Дело было рассмотрено в Глобальном Верховном суде Севера. Суд постановил: для нашей планеты не имеет значения – уйдут два человека в возрасте семидесяти четырех лет или один из них уйдет в семьдесят три, а второй в семьдесят пять. И все из-за той же проблемы потребления ресурсов. В результате прошение Маллинсов было удовлетворено. Ирония судьбы в том, что через неделю Джон погиб в автокатастрофе. Ему было всего шестьдесят девять, но Ада уже подписала бумаги. Она, естественно, могла прожить до семидесяти трех, но предпочла инъекцию, чтобы ее похоронили вместе с мужем. В Глобальных новостях тогда поднялась большая шумиха. Было решено, что подобный опыт полезен для планеты, и кейс Маллинсов стал отправной точкой торговли годами жизни.
Национальные правительства быстро расширили применение подобной практики, в первую очередь для заключенных в тюрьмах. Теперь люди, совершившие ненасильственные преступления, расплачивались за содеянное годами жизни. Для стран это было дешевле и в глобальном смысле более эффективно.
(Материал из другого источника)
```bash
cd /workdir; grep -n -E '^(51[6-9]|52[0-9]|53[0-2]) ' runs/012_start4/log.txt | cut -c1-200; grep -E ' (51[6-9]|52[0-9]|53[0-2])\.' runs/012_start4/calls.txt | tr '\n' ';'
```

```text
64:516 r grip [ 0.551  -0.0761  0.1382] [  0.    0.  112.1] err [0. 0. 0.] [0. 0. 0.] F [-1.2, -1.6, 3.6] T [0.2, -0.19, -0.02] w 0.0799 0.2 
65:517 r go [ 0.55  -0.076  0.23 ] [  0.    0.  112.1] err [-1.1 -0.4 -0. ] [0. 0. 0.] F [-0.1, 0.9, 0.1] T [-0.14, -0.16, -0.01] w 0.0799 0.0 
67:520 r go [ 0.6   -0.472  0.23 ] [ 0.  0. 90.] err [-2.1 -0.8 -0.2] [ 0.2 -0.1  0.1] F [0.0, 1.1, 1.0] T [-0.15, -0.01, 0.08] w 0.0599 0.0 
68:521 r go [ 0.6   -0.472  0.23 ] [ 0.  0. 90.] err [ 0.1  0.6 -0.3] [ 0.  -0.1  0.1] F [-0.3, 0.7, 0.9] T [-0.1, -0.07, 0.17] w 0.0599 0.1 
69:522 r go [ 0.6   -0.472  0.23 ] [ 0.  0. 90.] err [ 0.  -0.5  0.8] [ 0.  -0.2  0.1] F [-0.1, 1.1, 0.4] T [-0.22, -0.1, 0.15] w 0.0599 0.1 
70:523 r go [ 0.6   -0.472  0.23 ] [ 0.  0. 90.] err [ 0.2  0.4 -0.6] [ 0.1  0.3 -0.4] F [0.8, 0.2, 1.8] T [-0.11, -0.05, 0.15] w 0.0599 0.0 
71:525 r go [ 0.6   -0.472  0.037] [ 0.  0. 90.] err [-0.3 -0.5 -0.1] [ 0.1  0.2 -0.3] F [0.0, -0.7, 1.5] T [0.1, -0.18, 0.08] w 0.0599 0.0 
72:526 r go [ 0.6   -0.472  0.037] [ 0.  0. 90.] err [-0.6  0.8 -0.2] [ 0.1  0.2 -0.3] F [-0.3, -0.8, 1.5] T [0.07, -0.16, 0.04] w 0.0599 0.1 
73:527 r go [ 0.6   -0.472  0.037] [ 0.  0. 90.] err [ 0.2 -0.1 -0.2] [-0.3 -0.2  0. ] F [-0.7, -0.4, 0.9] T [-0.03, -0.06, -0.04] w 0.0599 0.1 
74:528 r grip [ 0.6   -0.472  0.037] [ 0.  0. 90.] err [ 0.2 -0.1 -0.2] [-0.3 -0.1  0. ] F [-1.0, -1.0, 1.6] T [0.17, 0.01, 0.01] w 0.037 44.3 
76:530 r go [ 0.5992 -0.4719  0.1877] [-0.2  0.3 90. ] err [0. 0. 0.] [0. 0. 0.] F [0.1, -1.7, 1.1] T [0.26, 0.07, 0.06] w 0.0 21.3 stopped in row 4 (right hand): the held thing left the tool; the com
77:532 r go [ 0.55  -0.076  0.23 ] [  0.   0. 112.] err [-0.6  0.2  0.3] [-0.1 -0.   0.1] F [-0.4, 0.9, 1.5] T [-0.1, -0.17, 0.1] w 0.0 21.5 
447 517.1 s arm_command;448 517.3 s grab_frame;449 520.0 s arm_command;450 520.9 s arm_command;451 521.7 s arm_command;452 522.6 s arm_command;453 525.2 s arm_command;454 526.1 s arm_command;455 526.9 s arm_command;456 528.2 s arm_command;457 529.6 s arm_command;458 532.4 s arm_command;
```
Таким образом, если меня признают виновной, я должна буду подписать договор, позволяющий властям сделать мне инъекцию потассия в сорок девять лет. Мне четырнадцать. Сорок девять еще не скоро. Но и не в Далеком времени.
Это значит, мама, что я стою перед выбором: либо начать работать над кредитной страницей в своем глобальном паспорте, либо искать мальчика.
И еще – оружие.
Сделать оружие проще простого, было бы время и желание. В распределительных центрах обычно есть и то и другое. В распределителе аэропорта Каира я видела мужчину, который смастерил арбалет.